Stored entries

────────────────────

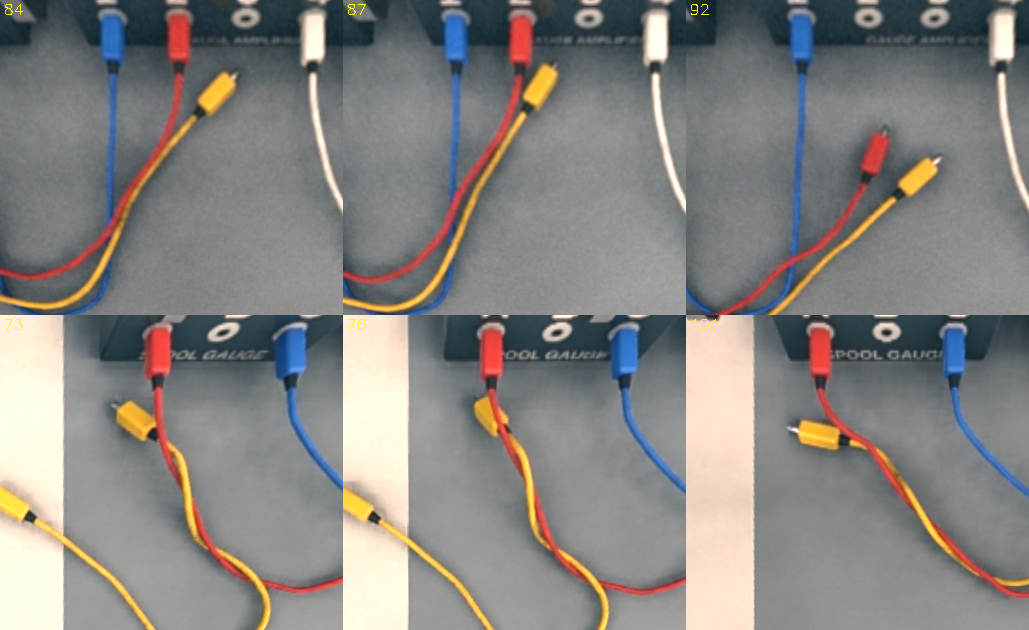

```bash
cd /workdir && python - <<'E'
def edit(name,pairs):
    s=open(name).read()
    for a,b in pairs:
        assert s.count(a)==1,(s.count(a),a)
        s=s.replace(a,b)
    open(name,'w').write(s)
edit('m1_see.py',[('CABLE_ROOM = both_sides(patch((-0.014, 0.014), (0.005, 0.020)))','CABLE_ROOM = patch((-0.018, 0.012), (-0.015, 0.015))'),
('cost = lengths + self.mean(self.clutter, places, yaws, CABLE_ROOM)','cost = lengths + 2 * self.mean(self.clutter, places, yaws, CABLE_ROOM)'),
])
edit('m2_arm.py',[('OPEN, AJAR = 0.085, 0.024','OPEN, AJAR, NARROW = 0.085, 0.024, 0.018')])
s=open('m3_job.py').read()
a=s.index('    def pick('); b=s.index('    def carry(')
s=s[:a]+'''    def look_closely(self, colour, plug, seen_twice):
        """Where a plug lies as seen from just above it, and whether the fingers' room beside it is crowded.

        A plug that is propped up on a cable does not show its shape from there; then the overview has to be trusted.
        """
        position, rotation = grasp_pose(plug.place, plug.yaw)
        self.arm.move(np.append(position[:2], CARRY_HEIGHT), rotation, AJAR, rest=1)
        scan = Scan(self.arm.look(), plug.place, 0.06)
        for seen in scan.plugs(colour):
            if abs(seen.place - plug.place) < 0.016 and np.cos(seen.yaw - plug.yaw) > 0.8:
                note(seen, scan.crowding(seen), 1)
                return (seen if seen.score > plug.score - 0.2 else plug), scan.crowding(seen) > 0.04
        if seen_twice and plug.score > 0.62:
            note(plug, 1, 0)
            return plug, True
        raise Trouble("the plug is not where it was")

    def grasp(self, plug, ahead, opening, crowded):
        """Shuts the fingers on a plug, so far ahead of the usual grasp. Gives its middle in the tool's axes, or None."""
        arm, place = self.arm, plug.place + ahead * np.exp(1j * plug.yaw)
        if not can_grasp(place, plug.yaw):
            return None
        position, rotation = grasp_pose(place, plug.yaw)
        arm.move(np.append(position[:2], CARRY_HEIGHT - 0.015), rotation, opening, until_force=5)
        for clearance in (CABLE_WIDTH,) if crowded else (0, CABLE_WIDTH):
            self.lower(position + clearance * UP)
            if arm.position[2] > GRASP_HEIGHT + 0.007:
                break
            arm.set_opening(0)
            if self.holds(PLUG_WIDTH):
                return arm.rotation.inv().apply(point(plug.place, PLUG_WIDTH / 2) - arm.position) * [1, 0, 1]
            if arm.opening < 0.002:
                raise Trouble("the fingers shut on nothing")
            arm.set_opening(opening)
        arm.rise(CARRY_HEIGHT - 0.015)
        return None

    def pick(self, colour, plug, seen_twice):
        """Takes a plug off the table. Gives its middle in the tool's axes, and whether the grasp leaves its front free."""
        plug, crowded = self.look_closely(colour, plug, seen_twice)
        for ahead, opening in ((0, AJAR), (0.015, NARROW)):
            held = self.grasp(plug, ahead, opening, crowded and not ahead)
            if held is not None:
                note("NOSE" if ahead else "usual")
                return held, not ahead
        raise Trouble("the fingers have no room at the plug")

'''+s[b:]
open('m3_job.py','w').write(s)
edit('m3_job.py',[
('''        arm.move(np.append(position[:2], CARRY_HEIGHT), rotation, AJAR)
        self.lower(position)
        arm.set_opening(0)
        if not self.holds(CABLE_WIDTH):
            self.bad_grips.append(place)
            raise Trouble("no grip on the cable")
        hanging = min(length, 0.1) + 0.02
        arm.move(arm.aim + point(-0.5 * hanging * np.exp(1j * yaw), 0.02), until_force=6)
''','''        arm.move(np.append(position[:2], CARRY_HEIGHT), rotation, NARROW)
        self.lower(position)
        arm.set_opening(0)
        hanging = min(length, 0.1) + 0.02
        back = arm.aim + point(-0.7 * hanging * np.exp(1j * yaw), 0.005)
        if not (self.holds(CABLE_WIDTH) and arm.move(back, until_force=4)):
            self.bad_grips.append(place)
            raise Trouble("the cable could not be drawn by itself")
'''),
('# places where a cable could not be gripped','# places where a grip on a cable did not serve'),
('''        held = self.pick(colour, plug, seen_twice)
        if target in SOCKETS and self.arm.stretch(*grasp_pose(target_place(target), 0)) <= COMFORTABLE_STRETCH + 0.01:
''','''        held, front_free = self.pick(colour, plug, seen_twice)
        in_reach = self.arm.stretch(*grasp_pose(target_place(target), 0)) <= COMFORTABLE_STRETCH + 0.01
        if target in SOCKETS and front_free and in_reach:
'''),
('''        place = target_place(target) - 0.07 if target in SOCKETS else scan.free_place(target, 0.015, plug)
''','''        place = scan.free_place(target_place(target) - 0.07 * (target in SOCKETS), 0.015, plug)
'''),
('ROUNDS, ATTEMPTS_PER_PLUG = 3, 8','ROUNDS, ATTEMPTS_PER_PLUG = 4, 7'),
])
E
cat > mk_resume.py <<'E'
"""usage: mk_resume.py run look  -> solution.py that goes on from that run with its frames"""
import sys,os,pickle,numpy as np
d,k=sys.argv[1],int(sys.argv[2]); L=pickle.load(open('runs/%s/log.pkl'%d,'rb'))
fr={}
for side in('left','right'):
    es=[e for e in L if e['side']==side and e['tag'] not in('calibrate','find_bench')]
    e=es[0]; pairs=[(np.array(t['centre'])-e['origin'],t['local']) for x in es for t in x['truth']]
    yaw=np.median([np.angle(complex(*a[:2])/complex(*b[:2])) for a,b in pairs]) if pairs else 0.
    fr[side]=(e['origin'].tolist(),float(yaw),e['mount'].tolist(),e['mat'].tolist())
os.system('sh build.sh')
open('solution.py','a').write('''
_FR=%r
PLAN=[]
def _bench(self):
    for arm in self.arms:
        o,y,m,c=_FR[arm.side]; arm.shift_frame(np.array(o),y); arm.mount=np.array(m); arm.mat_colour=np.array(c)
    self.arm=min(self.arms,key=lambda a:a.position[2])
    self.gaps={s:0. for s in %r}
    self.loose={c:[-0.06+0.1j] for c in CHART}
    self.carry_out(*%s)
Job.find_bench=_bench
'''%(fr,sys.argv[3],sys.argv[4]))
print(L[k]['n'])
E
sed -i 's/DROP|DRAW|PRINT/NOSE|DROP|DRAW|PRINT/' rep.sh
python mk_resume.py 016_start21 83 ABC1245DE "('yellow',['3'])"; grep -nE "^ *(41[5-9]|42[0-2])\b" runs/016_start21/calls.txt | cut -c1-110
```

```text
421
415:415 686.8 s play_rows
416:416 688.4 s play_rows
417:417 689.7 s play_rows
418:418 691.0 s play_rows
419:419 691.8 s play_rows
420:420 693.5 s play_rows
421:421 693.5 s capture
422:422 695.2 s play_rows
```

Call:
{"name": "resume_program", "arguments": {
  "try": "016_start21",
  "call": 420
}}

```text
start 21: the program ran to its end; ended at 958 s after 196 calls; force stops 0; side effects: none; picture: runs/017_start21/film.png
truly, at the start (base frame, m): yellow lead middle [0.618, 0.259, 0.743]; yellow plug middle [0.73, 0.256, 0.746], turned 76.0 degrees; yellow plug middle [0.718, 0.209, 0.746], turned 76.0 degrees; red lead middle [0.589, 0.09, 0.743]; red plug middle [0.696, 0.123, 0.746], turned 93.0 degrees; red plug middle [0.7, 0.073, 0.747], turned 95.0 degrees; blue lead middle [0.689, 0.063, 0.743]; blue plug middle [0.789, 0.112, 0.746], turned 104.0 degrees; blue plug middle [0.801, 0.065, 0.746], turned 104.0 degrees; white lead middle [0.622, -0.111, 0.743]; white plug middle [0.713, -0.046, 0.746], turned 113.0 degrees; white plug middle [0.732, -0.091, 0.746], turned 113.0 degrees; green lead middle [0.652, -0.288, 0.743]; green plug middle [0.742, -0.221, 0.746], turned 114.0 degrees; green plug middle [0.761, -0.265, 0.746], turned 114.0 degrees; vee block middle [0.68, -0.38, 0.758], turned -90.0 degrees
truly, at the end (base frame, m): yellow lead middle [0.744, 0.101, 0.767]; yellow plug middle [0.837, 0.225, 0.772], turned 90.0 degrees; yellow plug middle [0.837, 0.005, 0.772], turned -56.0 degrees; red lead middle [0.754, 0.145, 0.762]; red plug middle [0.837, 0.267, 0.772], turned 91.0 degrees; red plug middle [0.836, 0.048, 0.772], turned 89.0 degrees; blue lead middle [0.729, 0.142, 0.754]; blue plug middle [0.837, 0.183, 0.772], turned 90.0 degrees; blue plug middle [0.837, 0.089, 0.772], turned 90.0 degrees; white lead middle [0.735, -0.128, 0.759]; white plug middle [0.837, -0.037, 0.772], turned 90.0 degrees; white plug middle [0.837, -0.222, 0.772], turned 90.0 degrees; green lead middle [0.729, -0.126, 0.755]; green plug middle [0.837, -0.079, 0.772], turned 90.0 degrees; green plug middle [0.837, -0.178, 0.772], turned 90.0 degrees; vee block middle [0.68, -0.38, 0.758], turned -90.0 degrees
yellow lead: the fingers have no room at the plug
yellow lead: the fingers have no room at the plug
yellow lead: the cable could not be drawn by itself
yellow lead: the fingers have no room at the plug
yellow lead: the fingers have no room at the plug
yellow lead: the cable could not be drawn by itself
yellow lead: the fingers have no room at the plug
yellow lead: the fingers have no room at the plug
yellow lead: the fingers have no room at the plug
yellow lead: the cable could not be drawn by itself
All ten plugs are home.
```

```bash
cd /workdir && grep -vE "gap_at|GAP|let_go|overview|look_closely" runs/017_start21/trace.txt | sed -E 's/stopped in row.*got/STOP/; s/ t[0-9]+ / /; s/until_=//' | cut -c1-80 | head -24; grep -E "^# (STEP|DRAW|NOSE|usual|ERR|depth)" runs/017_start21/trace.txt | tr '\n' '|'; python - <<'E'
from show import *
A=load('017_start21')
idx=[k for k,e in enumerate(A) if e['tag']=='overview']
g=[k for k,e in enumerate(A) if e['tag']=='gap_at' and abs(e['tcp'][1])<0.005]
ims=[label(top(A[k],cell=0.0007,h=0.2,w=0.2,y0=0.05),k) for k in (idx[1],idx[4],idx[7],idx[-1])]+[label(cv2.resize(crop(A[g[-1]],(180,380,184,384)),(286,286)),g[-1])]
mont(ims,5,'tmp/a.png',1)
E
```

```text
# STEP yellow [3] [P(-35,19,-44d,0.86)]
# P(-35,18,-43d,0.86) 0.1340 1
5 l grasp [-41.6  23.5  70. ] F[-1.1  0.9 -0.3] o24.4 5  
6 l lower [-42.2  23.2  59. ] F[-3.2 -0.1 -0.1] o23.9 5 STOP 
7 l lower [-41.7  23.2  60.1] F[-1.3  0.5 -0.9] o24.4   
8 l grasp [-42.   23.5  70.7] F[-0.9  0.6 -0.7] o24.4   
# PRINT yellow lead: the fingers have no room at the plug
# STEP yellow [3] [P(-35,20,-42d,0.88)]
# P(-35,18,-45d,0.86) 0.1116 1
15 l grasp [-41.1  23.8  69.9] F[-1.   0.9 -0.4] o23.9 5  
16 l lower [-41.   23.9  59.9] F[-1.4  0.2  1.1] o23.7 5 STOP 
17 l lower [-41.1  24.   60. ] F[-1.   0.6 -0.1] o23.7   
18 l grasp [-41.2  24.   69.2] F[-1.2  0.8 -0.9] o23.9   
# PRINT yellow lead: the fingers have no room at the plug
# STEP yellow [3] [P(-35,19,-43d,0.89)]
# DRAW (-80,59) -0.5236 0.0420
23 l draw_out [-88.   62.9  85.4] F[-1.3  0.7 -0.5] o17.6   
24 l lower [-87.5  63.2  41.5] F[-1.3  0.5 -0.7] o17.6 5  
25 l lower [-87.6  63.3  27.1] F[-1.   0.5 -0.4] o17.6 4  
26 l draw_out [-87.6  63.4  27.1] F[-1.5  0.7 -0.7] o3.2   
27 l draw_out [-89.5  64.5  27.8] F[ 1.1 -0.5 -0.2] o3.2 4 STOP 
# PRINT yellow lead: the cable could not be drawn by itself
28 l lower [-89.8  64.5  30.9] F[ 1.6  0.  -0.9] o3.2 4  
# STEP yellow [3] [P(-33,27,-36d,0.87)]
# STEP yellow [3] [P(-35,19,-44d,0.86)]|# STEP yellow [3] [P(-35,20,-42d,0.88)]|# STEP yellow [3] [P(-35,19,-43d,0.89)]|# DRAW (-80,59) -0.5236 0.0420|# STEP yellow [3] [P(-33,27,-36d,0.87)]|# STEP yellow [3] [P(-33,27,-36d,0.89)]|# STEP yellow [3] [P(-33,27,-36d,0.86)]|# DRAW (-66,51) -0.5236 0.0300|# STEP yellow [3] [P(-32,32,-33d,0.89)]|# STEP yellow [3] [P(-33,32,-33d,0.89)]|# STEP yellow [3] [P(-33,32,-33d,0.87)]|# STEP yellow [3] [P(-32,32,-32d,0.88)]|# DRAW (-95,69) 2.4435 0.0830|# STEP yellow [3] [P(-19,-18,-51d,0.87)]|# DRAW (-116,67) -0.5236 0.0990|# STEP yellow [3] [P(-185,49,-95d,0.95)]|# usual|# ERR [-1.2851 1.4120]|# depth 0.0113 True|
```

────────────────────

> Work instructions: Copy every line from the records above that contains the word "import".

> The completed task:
import sys,os,pickle,numpy as np
from show import *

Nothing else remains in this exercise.